MPs praying for sunshine
OKAY, so it’s forecast to be cloudy today, but we’ve already had more sunshine so far than we had during all of last summer. Everywhere you go there are people looking pink and smiley and more tolerant. I bet the MPs are praying that the sunshine will be back very soon and last a long time. Until the next election perhaps?
Refreshingly ordinary
CAMILLA Parker Bowles apparently shops on eBay, which sounds refreshingly ordinary and down-to-earth. I wonder what her user name is.
Meanwhile, her son, Tom, a food writer, said this week on the problems of growing up in the spotlight: “There’s no point moaning. You have to be responsible for your own actions. If you’re doing something you shouldn’t be and you’re caught, then you have to be prepared to take the flak.” Which also sounds pretty sensible.
When screen stars and celebrities make ever more ridiculous demands and throw tantrums (and telephones) at the slightest provocation, attitudes like that so close to the throne are somehow very reassuring.
Backchat: Memories of make do and mend
MANY, many thanks for your letters about make do and mend – inspired by my grandmother’s sheets that had an 80-year life as sheets, cot sheets, tea towels and, finally, floor cloths.
Dr Ann Carr, of Middleton- St-George, can certainly compete with that. She, too, inherited her mother’s sheets once they had been turned side to middle and worn thin all over.
Even the well-to-do, she points out, had to resort to such measures as to buy sheets from the clothing ration.
“But once they were too worn, I cut them up and used them as liners for the terry towelling nappies for my first child.
Being made of linen and Egyptian cotton, they were ideal for this.”
Doreen Hitchcock of Darlington remembers old sheets ending up in her mother’s rag drawer. “These were invaluable when we had heavy colds and would otherwise run out of handkerchiefs.

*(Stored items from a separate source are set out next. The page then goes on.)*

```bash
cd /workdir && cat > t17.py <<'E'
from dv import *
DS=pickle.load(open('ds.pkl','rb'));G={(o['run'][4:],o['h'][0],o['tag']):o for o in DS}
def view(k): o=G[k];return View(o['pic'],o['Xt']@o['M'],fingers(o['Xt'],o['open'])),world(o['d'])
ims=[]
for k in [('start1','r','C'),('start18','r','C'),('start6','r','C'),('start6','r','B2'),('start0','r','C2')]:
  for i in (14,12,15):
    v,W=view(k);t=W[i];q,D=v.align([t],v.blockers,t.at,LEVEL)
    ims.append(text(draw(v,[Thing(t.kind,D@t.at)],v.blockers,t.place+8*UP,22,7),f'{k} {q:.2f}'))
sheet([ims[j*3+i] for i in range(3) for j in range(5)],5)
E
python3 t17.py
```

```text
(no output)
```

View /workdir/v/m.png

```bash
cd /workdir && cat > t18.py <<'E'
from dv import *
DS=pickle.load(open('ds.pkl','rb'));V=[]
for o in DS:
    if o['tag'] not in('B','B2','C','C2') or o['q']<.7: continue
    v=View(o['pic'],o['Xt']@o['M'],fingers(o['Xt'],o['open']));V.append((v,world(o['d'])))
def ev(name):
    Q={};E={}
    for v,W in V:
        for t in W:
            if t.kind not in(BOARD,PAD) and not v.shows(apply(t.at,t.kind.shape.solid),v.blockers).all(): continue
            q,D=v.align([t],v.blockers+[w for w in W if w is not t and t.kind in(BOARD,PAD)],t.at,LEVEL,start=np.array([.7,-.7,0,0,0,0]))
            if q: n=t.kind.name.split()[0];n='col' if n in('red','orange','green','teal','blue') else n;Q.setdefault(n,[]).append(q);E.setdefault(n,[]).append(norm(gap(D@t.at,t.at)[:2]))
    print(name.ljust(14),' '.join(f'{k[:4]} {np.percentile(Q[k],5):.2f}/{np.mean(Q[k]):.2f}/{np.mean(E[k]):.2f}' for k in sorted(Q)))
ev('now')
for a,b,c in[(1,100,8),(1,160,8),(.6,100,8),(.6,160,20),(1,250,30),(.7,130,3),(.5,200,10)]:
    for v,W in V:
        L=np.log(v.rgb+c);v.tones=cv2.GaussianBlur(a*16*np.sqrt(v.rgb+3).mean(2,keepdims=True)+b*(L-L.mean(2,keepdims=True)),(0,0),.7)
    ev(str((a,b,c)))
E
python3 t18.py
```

They were also used as bandages and I also remember them being used to bind the bread poultices, used to draw out infection from nasty cuts or boils. This was in the days before the NHS, when mothers treated minor illnesses and injuries at home.”
Bread poultices – does any one ever use those anymore?
Lynn Airey, of Darlington, can remember making cushions from old pillows, covering them with material from old curtains, with the broderie anglaise from a nightie as the final trim.
Sue Cox of Bishop Auckland can remember her grandmother raiding the pile of jumpers destined for a jumble sale. “She would carefully unpick the wool and use it to knit up new jumpers. They were sometimes a bit matted or lumpy, but as she always said, they kept us just as warm. She had brought up nine children in the 1930s, so she knew plenty about saving every penny.”
Even in the 1960s Barbara Wilson, of Darlington, used to make many of her own children’s clothes, often cutting down her own old clothes in the process. “My old baggy stretch ski pants always ended up as trousers for the toddlers.”
But now, she says, it’s hardly worth it. “When I go round the supermarkets I am always popping in a little item for one of my grandchildren. The clothes are so well designed and so cheap, that it’s just not worth making them myself. You can’t expect youngsters to make do and mend when they can buy such lovely new things so cheaply.”